Lecture series hosted by the Australian Broadcasting Corporation

The Boyer Lectures are a series of talks by prominent Australians, presenting ideas on major social, scientific, or cultural issues, and broadcast on ABC Radio National. The series is broadcast every year in between September and December on ABC Radio National.
== History ==
The Boyer Lectures began in 1959 as the ABC (Australian Broadcasting Commission, now the Australian Broadcasting Corporation) Lectures. They were modelled on the BBC's Reith Lectures, and renamed in 1961 after Richard Boyer (later Sir Richard), the ABC board chairman who had first suggested the lectures.
== Description ==
The lectures are delivered by prominent Australians selected by the Australian Broadcasting Corporation's Board, intended to stimulate thought, discussion and debate in Australia on a wide range of subjects, examining key issues and values.

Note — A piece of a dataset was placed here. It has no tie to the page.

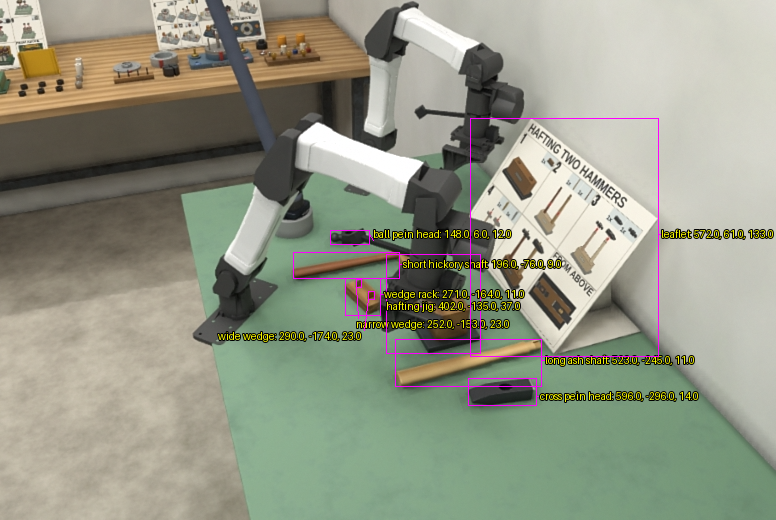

The series is broadcast every year in between September and December on ABC Radio National.

==Lectures==
=== 1950s ===
- 1959 – Dr David Forbes Martyn – "Society in the Space Age"

=== 1960s ===
- 1960 – Prof Julius Stone – "Law and Policy in the Quest for Survival"
- 1961 – Prof W. D. Borrie – "The Crowding World"
- 1962 – Prof W. G. K. Duncan – "In Defence of the Common Man"
- 1963 – Prof J. D. B. Miller – "Australian and Foreign Policy"
- 1964 – George Ivan Smith – "Along the Edge of Peace"
- 1965 – Prof Sir John Eccles – "The Brain and the Person"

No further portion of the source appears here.